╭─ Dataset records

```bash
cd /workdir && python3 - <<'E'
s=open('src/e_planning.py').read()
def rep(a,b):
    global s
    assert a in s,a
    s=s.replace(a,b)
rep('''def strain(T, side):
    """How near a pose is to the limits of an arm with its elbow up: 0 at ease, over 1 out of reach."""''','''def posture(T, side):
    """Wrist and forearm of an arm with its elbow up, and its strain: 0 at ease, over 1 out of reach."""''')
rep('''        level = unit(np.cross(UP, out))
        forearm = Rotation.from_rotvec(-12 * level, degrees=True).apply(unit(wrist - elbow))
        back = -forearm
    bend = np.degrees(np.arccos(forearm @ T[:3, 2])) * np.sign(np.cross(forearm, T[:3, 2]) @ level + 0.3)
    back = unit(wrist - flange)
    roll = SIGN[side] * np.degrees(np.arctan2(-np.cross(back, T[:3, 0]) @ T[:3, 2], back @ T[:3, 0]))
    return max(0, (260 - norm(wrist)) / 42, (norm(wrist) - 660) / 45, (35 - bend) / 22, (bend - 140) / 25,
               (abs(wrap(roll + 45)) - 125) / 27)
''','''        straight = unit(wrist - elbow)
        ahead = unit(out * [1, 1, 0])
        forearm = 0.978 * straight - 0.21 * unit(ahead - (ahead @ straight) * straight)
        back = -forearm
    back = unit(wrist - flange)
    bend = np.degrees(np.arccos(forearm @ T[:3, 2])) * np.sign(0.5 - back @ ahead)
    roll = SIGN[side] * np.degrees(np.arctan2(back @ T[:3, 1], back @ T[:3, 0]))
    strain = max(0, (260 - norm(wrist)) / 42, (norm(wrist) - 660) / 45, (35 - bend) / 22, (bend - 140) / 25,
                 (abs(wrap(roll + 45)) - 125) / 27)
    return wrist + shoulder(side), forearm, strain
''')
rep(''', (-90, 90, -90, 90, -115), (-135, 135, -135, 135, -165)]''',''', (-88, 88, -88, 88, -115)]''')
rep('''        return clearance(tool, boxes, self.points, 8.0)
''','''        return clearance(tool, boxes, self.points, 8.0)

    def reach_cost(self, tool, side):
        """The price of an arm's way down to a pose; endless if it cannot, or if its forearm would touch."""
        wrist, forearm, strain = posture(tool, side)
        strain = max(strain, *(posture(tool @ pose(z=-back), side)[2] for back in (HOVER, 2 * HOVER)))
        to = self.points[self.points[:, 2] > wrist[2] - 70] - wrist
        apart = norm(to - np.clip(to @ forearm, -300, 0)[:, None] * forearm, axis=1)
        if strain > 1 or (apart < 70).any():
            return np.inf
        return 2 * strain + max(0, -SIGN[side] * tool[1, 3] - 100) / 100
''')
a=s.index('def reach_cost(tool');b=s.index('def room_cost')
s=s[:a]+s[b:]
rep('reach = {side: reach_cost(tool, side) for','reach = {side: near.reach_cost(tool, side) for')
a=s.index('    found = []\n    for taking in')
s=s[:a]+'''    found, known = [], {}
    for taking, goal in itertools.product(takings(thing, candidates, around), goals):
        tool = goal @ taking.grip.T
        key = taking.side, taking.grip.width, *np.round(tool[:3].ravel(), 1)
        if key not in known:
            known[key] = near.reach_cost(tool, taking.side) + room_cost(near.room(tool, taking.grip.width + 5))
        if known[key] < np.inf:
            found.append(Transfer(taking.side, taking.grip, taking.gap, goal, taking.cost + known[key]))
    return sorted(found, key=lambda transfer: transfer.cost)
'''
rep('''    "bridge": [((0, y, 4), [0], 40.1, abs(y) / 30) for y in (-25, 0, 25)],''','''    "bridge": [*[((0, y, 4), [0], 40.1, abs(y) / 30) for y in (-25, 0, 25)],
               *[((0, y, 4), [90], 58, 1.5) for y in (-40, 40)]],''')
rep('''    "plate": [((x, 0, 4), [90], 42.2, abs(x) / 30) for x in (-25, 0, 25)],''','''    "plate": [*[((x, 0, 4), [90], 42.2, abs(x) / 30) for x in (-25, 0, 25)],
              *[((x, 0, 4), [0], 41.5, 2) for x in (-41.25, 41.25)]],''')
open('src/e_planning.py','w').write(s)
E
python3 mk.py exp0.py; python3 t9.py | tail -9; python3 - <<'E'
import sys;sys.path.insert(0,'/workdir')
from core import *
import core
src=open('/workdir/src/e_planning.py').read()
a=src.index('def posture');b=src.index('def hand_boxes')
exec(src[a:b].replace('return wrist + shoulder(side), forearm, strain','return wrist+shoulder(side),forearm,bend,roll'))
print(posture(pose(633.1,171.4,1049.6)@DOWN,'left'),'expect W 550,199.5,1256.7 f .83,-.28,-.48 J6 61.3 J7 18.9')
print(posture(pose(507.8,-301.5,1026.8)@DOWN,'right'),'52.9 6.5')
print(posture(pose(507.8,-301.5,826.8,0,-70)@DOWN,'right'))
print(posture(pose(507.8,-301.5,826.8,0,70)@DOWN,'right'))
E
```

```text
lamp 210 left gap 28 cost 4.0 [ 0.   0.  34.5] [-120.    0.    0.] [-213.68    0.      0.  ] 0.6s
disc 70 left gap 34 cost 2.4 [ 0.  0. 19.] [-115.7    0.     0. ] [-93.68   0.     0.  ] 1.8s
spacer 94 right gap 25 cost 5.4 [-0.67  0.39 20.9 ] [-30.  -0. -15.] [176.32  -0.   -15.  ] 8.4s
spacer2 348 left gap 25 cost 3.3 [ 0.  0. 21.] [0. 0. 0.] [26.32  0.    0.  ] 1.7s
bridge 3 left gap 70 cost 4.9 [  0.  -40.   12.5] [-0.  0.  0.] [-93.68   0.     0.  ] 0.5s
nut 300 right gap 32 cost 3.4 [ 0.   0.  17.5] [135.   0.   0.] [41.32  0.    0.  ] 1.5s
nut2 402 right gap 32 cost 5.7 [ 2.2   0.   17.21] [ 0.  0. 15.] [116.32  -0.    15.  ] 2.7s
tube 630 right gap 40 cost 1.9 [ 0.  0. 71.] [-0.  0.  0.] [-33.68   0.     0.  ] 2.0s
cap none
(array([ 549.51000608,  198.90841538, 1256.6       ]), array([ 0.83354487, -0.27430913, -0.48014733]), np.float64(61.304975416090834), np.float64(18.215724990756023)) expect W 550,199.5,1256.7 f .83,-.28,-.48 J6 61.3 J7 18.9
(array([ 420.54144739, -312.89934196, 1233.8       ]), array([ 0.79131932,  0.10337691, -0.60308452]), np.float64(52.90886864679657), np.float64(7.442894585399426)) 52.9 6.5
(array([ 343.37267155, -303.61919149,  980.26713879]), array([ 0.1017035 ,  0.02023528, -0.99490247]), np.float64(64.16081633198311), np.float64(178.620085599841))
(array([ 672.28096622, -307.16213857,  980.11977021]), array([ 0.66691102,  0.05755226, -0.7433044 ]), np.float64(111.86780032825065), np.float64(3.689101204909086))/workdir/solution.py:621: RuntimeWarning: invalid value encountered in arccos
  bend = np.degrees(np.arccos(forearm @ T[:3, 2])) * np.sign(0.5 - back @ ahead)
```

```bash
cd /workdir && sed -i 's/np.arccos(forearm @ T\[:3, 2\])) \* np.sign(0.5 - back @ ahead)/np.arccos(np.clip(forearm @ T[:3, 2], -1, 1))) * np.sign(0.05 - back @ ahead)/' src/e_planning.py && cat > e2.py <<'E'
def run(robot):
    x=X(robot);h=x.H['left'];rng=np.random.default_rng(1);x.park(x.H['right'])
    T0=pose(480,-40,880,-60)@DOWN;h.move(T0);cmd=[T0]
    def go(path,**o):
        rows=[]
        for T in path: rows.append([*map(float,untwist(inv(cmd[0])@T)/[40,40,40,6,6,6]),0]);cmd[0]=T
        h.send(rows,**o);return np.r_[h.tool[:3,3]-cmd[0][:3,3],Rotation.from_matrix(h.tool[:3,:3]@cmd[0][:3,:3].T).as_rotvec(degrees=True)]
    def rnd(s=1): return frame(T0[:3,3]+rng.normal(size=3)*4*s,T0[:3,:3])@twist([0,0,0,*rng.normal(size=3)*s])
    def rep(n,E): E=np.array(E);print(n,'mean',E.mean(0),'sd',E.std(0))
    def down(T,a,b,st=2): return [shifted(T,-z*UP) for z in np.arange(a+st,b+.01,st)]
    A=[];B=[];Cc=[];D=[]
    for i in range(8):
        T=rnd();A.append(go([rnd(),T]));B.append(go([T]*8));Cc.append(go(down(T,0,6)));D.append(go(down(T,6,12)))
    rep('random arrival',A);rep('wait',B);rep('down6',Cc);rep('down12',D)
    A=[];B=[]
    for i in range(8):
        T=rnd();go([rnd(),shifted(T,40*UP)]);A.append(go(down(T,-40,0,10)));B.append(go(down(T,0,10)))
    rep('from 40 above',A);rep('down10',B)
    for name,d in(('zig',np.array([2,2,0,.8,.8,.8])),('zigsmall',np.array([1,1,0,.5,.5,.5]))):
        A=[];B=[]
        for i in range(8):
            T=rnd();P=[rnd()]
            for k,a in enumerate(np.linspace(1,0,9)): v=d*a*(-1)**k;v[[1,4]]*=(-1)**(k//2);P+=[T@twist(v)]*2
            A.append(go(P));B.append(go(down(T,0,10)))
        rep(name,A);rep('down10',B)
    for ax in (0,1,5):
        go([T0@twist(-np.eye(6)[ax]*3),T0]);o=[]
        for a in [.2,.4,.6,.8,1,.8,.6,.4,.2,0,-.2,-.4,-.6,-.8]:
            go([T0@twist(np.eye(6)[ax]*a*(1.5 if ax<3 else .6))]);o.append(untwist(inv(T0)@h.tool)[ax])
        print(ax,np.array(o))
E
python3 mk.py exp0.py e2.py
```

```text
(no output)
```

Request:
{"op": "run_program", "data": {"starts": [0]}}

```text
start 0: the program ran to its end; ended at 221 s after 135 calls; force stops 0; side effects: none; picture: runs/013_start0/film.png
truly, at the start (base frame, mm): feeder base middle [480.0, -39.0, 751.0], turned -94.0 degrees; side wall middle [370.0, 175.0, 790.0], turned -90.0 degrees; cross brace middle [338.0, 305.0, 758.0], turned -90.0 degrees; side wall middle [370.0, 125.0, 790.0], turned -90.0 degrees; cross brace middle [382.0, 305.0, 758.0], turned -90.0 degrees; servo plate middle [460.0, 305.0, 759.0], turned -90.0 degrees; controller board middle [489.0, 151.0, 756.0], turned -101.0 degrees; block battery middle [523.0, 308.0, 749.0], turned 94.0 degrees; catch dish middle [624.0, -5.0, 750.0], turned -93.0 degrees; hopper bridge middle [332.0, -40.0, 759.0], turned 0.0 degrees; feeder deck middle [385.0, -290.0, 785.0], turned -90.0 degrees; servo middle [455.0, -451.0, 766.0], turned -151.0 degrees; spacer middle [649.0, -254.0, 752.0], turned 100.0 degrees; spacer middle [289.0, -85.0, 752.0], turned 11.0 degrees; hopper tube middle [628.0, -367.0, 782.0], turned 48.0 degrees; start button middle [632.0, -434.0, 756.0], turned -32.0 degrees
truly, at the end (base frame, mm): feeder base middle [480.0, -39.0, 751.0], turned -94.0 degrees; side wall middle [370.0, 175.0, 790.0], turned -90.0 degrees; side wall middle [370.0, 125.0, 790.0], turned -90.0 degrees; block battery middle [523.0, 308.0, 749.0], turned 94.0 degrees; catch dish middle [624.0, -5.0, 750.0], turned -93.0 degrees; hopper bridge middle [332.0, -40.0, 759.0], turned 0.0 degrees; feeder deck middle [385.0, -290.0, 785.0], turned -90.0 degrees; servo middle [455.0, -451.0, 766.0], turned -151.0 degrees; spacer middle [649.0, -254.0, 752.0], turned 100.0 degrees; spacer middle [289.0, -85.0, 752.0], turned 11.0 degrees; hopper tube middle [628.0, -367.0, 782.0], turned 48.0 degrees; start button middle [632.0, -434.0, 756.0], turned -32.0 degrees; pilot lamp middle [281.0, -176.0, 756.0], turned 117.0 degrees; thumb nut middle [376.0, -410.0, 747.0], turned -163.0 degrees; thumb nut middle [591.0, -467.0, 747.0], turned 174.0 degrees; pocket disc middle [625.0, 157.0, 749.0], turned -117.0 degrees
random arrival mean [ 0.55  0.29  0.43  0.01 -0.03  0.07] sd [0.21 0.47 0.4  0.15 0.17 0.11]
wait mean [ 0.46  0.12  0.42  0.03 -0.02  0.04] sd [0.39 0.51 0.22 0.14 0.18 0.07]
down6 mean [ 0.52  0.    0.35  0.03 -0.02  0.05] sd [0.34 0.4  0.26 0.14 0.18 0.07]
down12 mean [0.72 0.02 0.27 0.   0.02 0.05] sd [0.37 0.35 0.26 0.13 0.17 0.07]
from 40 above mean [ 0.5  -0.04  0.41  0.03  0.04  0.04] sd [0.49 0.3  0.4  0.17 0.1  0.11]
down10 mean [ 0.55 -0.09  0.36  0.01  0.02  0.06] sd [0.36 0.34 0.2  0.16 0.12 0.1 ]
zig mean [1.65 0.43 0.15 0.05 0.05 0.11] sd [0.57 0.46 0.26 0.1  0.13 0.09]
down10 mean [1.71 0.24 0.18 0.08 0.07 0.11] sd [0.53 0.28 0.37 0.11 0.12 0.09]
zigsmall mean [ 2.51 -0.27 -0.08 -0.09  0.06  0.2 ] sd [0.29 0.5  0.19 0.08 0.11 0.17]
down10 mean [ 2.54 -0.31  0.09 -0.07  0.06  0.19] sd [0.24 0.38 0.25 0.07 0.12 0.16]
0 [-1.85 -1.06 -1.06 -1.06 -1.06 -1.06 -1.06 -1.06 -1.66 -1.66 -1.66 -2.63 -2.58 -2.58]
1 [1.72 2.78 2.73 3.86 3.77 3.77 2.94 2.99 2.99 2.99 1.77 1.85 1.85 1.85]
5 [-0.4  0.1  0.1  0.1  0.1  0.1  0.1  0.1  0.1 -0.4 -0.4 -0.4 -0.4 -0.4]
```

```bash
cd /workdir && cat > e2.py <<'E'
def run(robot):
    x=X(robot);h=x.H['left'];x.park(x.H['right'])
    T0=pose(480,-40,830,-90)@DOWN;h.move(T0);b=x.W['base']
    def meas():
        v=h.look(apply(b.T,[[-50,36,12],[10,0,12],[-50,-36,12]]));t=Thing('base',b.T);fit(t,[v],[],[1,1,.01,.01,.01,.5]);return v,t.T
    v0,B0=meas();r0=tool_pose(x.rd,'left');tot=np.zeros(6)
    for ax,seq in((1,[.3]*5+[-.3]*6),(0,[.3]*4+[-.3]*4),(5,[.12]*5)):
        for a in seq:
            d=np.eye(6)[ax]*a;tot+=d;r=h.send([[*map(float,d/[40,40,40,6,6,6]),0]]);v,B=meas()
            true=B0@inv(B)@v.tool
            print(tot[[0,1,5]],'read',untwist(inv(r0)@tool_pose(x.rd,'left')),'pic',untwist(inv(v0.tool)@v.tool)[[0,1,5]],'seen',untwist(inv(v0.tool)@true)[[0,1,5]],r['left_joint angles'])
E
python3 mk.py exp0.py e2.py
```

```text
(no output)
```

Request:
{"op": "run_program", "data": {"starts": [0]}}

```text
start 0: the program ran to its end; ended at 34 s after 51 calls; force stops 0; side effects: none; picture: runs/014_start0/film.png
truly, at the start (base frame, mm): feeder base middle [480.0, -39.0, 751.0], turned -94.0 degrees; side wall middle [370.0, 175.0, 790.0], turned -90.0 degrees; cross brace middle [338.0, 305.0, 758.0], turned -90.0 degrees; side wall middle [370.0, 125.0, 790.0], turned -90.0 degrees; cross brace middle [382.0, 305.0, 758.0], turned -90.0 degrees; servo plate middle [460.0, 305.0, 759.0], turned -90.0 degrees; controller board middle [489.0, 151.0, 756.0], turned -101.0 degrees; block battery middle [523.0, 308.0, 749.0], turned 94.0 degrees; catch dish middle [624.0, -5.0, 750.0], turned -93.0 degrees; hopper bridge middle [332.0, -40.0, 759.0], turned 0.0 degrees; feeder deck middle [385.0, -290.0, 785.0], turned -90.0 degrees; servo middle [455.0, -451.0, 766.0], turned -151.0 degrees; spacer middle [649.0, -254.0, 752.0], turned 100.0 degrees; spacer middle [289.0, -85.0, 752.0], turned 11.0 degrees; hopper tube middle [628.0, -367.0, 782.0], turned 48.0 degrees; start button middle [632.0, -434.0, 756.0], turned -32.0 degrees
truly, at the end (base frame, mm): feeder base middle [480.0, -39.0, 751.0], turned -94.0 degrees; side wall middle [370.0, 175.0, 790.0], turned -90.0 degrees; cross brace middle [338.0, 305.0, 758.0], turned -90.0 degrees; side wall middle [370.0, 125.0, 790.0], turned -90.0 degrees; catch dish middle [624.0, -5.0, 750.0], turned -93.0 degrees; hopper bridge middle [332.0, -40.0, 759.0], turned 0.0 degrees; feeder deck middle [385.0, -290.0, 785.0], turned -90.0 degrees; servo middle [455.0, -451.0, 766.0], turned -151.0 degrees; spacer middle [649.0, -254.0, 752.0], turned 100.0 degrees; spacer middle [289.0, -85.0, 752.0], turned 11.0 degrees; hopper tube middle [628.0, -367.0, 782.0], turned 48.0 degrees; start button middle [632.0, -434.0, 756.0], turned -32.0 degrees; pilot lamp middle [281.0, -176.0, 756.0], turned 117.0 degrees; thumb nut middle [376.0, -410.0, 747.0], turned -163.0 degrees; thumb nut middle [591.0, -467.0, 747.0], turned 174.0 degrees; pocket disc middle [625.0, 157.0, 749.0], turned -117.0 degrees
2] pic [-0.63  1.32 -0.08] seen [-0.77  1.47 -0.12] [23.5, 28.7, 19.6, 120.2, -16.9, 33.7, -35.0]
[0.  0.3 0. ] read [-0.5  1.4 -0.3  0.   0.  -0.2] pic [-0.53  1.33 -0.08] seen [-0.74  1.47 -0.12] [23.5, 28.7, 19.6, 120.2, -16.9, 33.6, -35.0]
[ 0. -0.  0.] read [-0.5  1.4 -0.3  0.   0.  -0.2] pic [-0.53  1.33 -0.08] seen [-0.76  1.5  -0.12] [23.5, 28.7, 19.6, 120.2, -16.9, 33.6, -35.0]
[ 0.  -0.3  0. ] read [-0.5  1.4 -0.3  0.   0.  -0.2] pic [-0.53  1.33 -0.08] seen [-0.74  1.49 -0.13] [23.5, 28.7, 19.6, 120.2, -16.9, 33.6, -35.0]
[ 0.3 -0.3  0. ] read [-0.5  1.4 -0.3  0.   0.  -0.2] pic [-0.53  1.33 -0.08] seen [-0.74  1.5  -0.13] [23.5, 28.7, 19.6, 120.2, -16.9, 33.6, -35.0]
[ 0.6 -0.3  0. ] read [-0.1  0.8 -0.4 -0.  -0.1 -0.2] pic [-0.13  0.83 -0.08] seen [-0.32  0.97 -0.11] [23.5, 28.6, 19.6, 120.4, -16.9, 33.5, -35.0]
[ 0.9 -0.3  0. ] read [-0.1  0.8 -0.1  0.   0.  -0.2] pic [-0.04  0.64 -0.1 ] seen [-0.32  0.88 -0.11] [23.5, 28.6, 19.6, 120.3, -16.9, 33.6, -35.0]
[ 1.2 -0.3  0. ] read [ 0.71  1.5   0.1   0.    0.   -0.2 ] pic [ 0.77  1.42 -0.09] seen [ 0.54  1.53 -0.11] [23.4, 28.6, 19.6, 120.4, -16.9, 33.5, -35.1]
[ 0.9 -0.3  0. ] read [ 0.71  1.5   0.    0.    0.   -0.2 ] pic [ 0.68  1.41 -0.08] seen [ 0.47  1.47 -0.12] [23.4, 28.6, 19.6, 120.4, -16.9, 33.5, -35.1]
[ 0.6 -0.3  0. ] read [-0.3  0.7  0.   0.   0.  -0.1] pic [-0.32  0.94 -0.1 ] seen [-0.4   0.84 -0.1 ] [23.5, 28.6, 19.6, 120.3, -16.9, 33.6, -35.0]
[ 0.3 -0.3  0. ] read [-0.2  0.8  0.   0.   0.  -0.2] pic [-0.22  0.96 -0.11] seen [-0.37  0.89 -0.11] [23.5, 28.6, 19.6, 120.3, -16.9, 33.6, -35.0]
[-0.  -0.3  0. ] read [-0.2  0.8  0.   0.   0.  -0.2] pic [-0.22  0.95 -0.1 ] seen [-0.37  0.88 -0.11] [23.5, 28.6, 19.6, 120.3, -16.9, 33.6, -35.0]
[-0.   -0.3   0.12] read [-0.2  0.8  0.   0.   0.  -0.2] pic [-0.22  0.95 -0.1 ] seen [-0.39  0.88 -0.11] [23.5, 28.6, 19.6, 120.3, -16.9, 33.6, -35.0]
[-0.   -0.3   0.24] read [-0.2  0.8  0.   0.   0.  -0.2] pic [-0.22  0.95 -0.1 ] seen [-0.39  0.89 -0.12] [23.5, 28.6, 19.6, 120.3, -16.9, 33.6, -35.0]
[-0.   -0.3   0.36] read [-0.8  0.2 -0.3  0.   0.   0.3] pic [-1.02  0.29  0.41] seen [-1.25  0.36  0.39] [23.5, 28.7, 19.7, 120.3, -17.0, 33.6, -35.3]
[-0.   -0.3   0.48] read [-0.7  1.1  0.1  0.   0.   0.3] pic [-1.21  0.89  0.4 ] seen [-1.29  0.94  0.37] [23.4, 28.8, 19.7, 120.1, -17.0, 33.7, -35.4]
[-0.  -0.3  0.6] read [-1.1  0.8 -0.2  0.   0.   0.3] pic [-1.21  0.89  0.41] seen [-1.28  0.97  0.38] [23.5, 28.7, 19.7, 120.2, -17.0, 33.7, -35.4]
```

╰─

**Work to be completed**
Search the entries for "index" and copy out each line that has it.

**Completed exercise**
a=s.index('def reach_cost(tool');b=s.index('def room_cost')
a=s.index('    found = []\n    for taking in')
a=src.index('def posture');b=src.index('def hand_boxes')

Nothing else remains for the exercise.